Self-Training Boosted Multi-Factor Matching Network for Composed Image Retrieval
Haokun Wen, Xuemeng Song, Jianhua Yin, Jianlong Wu, Weili Guan, Liqiang Nie
TL;DR
This work tackles composed image retrieval by addressing the lack of multi-factor matching analysis and the underutilization of unlabeled data. It introduces LIMN, a CLIP-Transformer based network that learns disentangled latent factor tokens, performs dual aggregation to produce a robust final matching token, and optimizes both token- and factor-level matching losses. To boost generalization, LIMN+ employs an iterative dual self-training loop that uses an image difference captioning model to generate pseudo triplets from unlabeled pairs and filters them with LIMN, achieving state-of-the-art results on FashionIQ, Shoes, CIRR, and Fashion200K. The findings demonstrate that modeling latent matching factors and leveraging unlabeled data substantially improves CIR performance, with LIMN+ offering a practical, plug-in enhancement for existing CIR models and datasets.
Abstract
The composed image retrieval (CIR) task aims to retrieve the desired target image for a given multimodal query, i.e., a reference image with its corresponding modification text.

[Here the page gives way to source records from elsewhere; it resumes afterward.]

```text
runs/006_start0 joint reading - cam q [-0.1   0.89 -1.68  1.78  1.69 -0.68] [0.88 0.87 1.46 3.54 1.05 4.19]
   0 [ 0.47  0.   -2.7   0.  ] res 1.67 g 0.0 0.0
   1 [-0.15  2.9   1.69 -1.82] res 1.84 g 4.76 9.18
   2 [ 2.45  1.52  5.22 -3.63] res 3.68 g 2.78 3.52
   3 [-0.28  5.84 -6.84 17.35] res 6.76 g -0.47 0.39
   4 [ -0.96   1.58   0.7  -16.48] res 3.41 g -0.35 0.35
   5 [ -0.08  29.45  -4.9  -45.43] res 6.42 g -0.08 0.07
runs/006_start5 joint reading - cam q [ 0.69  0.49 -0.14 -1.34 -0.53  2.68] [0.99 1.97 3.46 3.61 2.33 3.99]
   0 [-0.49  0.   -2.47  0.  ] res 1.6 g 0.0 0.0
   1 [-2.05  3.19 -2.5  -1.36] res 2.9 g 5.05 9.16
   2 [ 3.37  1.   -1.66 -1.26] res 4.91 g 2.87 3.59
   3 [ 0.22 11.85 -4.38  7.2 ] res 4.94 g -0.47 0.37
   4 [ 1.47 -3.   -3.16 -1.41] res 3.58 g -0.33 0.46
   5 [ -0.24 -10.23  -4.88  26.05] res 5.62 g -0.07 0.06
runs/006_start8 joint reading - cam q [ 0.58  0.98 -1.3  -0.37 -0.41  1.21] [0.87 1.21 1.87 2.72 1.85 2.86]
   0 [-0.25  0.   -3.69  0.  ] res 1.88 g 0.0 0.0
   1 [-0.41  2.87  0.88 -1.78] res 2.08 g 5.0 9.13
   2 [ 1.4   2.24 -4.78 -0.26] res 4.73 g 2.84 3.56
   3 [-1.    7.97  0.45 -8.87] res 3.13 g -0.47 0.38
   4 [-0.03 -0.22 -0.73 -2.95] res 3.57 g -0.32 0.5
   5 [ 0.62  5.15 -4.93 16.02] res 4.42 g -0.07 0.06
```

The key limitations encountered by existing efforts are two aspects: 1) ignoring the multi-faceted query-target matching factors; 2) ignoring the potential unlabeled reference-target image pairs in existing benchmark datasets. To address these two limitations is non-trivial due to the following challenges: 1) how to effectively model the multi-faceted matching factors in a latent way without direct supervision signals; 2) how to fully utilize the potential unlabeled reference-target image pairs to improve the generalization ability of the CIR model. To address these challenges, in this work, we first propose a muLtI-faceted Matching Network (LIMN), which consists of three key modules: multi-grained image/text encoder, latent factor-oriented feature aggregation, and query-target matching modeling. Thereafter, we design an iterative dual self-training paradigm to further enhance the performance of LIMN by fully utilizing the potential unlabeled reference-target image pairs in a semi-supervised manner. Specifically, we denote the iterative dual self-training paradigm enhanced LIMN as LIMN+. Extensive experiments on three real-world datasets, FashionIQ, Shoes, and Birds-to-Words, show that our proposed method significantly surpasses the state-of-the-art baselines.